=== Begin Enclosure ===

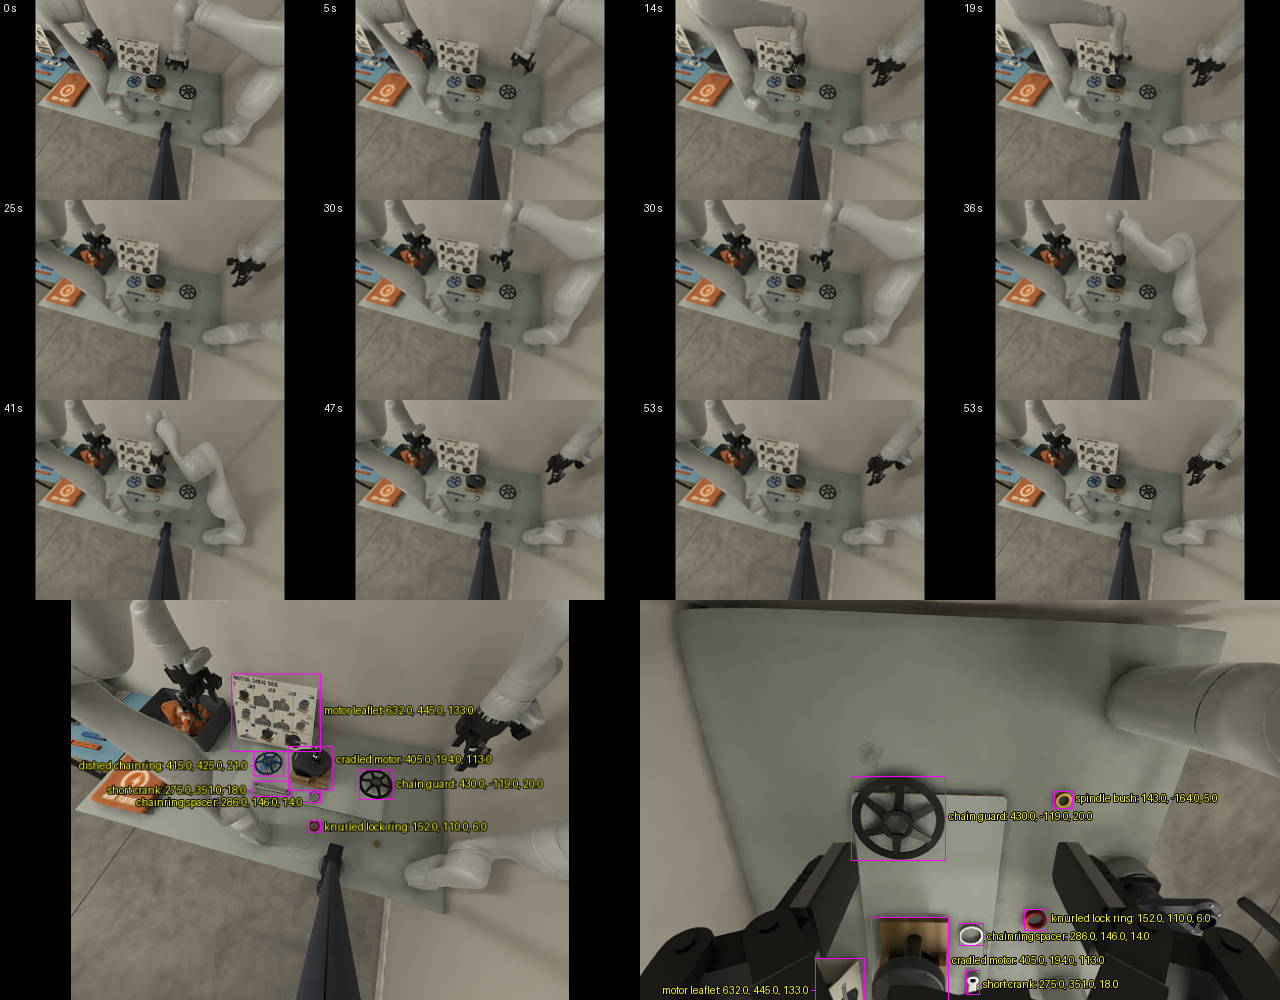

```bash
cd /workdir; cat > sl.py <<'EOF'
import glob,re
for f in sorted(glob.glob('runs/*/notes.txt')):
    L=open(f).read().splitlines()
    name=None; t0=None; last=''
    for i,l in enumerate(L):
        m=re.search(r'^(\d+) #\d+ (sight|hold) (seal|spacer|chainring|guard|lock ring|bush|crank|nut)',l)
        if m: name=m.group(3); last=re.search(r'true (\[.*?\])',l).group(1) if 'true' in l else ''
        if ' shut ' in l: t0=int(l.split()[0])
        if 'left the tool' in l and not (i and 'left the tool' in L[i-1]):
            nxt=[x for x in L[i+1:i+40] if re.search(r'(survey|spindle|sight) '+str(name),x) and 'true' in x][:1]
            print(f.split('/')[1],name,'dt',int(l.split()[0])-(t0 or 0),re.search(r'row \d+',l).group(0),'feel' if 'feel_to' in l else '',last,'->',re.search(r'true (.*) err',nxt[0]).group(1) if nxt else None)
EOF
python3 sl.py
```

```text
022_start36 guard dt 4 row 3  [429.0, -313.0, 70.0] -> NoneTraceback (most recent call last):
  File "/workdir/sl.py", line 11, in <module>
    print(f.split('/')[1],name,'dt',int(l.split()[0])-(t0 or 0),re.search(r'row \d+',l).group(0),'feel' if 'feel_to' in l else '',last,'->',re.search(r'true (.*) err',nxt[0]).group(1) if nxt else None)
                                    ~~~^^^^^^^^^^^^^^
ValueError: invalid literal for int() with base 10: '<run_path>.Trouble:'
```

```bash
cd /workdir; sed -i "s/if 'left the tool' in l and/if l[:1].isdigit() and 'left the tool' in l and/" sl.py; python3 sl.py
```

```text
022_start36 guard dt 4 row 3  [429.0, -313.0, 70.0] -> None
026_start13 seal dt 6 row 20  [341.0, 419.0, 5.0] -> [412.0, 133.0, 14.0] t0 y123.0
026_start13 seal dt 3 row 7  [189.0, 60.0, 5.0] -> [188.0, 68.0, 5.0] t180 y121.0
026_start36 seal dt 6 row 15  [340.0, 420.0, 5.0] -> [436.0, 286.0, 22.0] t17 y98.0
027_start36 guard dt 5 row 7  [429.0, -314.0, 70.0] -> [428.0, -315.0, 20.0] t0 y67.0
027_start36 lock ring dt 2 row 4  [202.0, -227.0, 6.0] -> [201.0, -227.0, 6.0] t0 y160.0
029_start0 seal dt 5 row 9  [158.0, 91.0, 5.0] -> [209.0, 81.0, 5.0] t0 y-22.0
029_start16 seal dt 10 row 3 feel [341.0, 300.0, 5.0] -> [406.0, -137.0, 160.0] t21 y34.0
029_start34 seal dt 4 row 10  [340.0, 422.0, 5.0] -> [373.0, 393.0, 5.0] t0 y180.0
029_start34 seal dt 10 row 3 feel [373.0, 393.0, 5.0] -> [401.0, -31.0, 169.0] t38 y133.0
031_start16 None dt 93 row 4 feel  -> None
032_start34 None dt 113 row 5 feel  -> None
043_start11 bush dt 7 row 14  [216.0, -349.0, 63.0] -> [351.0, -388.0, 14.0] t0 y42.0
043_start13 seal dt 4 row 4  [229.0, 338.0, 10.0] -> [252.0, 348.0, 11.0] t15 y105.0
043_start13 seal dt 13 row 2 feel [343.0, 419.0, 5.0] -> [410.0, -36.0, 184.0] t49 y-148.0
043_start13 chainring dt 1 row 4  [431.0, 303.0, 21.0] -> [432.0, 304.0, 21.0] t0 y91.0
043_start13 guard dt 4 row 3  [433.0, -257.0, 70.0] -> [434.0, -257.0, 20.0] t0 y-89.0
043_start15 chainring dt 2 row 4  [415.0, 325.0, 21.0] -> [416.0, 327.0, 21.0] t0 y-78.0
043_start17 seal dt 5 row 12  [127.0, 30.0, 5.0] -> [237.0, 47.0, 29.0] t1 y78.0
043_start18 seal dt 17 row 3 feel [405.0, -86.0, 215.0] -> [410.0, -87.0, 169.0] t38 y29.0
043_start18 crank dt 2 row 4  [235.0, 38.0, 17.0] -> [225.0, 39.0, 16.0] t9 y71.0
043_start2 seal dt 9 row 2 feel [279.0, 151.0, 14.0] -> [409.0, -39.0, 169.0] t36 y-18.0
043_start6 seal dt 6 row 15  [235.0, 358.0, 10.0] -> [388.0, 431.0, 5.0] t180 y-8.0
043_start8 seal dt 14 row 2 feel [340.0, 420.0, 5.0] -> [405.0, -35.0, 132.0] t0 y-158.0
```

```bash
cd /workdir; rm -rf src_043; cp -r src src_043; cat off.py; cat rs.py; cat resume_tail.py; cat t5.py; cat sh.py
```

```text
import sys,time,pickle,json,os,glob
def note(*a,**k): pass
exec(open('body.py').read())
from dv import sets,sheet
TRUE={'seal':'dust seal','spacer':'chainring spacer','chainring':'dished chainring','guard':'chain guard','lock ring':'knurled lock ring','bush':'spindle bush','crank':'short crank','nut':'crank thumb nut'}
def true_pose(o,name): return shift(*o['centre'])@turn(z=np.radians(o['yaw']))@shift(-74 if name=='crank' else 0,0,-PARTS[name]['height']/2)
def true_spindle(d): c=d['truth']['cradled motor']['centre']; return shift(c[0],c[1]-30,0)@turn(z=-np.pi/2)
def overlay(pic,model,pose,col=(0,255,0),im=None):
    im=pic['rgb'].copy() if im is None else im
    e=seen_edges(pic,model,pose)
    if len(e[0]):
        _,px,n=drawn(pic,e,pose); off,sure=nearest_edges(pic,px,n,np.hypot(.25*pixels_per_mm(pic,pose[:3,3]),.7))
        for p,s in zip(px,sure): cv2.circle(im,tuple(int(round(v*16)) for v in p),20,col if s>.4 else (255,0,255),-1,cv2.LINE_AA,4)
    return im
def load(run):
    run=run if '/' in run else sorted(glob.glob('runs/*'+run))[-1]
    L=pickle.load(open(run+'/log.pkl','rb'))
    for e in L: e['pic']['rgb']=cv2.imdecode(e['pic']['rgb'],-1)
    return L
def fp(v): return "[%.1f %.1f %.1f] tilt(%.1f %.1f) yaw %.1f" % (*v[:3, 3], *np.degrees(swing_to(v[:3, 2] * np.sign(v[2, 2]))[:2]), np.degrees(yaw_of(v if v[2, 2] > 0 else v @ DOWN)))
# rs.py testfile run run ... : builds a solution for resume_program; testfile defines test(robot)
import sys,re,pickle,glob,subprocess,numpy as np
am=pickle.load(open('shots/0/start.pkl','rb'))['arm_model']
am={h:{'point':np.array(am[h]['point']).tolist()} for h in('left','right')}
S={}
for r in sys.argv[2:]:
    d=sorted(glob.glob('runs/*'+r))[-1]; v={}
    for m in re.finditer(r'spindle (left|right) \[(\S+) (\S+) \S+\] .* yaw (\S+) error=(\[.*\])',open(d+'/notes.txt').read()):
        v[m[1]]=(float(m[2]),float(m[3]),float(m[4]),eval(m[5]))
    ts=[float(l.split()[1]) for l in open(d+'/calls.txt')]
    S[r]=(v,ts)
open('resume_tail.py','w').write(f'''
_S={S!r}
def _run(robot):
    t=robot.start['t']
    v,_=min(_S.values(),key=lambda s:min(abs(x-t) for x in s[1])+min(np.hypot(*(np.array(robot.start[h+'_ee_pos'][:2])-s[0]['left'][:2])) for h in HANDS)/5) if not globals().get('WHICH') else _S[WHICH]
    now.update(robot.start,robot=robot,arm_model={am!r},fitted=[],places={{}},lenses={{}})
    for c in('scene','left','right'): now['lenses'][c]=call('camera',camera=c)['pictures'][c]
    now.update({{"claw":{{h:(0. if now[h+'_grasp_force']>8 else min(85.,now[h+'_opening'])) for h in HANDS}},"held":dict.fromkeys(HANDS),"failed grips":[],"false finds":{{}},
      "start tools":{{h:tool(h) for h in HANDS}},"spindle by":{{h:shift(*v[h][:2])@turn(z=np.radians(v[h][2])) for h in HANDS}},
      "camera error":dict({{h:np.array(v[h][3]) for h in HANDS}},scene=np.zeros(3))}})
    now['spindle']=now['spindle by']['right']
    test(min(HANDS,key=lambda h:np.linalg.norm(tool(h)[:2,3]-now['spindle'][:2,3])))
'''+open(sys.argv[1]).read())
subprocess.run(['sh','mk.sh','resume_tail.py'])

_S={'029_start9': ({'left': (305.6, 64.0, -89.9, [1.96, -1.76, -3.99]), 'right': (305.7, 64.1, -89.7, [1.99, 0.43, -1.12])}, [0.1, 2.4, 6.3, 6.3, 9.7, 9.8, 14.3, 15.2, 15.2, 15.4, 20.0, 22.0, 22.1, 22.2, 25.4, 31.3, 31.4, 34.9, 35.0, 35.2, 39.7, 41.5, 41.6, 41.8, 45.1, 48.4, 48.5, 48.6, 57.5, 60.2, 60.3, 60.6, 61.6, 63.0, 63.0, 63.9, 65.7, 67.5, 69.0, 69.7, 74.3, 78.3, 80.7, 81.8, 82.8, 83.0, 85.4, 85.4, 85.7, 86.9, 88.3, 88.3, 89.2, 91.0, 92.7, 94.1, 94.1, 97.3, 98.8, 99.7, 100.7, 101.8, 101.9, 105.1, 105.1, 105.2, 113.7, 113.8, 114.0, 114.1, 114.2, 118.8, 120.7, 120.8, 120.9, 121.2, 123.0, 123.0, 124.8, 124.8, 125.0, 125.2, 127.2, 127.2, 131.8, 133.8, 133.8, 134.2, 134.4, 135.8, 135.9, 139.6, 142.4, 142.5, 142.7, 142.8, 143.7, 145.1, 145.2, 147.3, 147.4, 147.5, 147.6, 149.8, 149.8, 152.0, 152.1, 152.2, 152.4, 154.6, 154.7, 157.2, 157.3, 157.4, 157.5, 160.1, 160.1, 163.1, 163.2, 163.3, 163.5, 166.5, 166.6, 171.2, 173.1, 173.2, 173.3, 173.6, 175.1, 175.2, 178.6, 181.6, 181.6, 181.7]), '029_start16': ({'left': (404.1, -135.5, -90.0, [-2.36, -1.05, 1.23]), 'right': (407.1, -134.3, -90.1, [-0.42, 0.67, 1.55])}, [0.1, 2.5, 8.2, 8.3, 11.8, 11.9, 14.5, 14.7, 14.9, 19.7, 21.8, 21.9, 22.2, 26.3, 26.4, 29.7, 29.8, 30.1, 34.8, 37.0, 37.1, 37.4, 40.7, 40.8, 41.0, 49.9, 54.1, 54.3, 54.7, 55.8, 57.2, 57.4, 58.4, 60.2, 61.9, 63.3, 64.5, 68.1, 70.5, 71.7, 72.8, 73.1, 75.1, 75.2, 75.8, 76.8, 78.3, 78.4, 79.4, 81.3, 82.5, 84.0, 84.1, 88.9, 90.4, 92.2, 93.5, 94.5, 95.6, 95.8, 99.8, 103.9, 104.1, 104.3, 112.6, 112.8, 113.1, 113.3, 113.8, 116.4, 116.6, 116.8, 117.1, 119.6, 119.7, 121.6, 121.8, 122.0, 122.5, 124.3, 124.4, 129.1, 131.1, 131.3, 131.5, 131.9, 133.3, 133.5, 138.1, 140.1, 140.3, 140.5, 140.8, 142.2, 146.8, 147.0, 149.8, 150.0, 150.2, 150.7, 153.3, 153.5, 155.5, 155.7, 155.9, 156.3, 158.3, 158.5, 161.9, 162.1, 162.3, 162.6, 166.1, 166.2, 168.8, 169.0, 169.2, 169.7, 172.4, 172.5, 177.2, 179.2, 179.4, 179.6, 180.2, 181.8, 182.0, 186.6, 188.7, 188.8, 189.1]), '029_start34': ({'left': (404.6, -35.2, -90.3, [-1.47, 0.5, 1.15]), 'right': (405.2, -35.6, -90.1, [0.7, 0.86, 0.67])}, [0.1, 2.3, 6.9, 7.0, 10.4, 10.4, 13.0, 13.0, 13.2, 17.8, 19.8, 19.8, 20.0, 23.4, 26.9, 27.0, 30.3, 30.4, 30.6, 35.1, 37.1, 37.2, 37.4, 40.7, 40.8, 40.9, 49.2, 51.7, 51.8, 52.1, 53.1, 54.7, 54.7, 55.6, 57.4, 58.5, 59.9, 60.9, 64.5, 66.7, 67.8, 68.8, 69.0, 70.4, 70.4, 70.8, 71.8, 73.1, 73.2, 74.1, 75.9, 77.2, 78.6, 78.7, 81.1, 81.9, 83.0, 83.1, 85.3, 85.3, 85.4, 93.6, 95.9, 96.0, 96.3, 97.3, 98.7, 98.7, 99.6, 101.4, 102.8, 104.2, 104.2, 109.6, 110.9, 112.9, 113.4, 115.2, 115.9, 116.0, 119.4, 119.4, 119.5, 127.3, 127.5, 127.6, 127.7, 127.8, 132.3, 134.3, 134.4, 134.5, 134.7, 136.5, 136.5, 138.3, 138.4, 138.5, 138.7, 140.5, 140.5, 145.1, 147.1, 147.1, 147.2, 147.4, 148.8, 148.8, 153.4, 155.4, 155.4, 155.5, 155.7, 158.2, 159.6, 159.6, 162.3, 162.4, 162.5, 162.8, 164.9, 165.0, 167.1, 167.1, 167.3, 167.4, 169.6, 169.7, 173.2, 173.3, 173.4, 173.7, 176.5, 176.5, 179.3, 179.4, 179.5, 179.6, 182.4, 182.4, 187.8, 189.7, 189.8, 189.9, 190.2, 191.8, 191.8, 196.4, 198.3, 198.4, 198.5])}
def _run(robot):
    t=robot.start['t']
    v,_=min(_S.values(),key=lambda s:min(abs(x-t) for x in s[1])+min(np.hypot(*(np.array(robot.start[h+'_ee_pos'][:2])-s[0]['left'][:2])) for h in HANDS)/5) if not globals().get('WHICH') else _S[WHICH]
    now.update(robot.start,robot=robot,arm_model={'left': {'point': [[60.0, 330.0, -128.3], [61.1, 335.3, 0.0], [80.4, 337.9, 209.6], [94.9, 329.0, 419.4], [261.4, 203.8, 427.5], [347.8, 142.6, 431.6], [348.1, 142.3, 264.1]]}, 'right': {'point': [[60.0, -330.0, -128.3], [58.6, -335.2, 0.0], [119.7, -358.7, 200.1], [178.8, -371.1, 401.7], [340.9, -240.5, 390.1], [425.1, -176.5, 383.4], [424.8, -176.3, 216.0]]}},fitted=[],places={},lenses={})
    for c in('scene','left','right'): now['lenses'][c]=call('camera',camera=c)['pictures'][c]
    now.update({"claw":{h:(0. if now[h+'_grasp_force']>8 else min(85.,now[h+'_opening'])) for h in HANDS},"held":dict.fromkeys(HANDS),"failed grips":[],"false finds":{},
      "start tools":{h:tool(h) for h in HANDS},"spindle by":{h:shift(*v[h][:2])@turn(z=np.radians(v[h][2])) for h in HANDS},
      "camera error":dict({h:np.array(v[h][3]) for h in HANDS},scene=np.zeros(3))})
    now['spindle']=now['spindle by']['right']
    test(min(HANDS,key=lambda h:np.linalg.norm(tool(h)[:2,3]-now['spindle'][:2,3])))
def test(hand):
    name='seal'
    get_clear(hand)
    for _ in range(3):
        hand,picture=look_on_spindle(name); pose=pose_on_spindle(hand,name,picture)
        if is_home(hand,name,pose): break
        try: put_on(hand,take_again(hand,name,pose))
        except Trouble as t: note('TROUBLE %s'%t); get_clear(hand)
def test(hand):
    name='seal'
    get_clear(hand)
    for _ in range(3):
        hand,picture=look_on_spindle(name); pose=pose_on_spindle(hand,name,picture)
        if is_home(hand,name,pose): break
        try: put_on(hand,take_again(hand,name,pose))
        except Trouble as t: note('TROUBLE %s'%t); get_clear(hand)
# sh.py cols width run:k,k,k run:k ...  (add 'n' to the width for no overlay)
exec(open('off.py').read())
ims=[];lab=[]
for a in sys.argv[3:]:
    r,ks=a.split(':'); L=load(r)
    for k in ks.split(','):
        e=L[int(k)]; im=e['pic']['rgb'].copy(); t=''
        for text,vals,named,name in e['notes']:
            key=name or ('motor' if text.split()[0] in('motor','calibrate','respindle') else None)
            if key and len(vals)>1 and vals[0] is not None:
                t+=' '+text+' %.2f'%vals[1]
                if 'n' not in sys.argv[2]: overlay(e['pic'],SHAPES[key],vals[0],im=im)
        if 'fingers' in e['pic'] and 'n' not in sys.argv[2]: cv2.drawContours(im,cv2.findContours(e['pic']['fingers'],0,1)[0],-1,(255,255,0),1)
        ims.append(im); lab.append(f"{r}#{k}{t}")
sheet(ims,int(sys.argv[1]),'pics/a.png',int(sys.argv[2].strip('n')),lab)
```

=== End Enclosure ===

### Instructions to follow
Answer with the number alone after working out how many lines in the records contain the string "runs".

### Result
3